Other niche houses use upcycled materials less explicitly. The Different Company, Phaedon, Atelier Materi, and several US indie houses incorporate upcycled or by-product ingredients without making it the centre of the brief. Mainstream brands including L'Occitane and Chloe carry upcycled or circular claims on selected references. The term is now visible enough on retail shelves to function as a recognised positioning rather than a niche claim (Fragrantica, accessed 2026-05-29).
Limits, claims and certification
The main limit on the category is absence of a shared definition. A material can be marketed as upcycled with very little documentation. The EU Green Claims Directive, in transposition through 2026, will require substantiation of environmental claims and is expected to tighten use of the term in fragrance marketing. Until then, the burden falls on individual houses to document the by-product source, the alternative use that would otherwise apply, and the environmental benefit claimed.
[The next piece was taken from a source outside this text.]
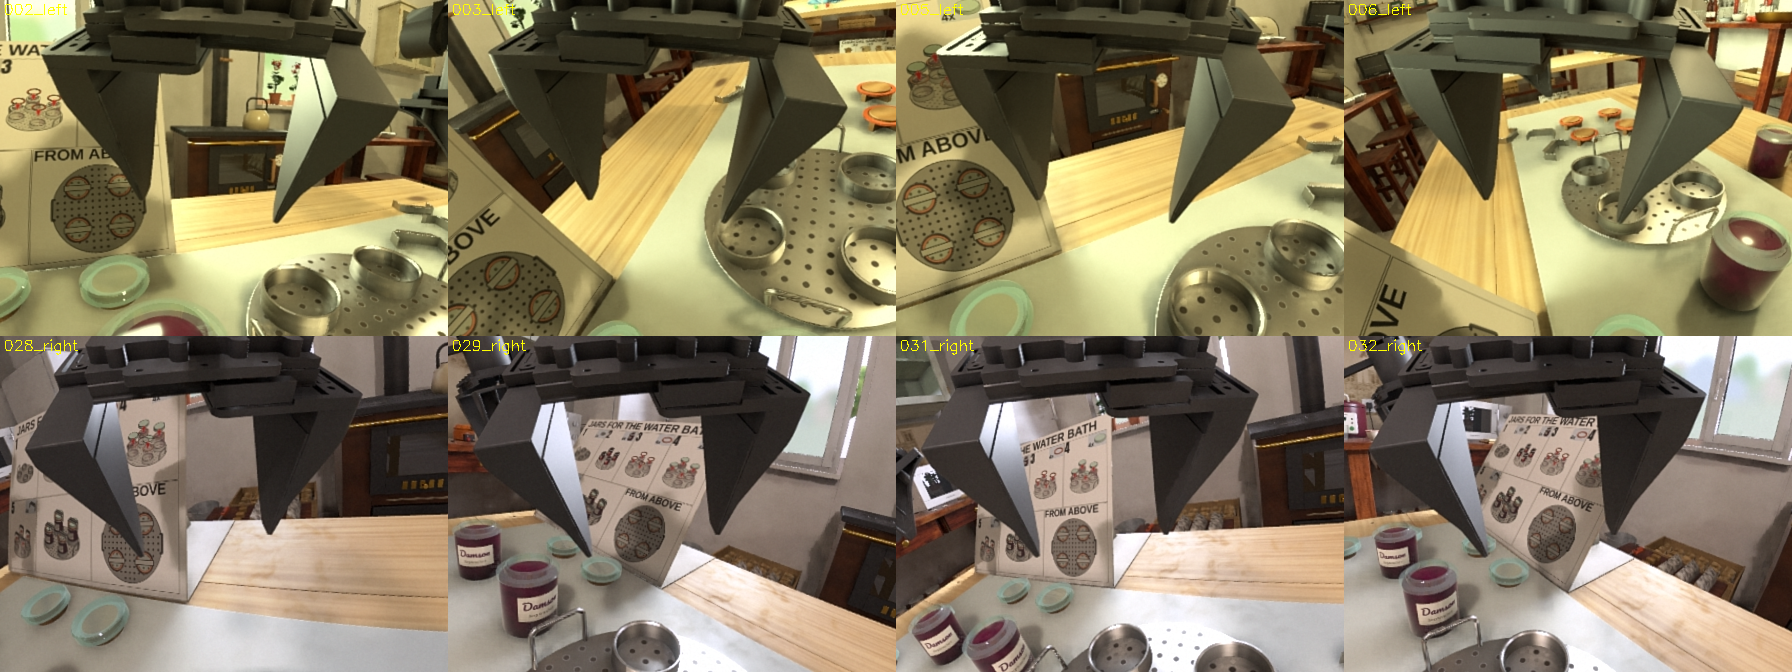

Buyers and journalists evaluating upcycled claims now look for three markers: a named donor industry, a documented supply partnership, and traceability data covering quantities and origin. Houses that publish this level of detail, including Sana Jardin and parts of L'Oreal Luxe, give the claim credibility. Houses that use the word without supporting detail face increasing scrutiny.
Sources
- Perfumer & Flavorist, supplier coverage on Givaudan, MANE Floralpha, and Firmenich upcycling. Accessed 2026-05-29.
- Now Smell This, editorial coverage of Sana Jardin and upcycled niche houses. Accessed 2026-05-29.
- Fragrantica, brand pages and reviews referencing upcycled materials. Accessed 2026-05-29.
- MANE and Givaudan, public sustainability and responsibility reports, 2022 to 2025 editions.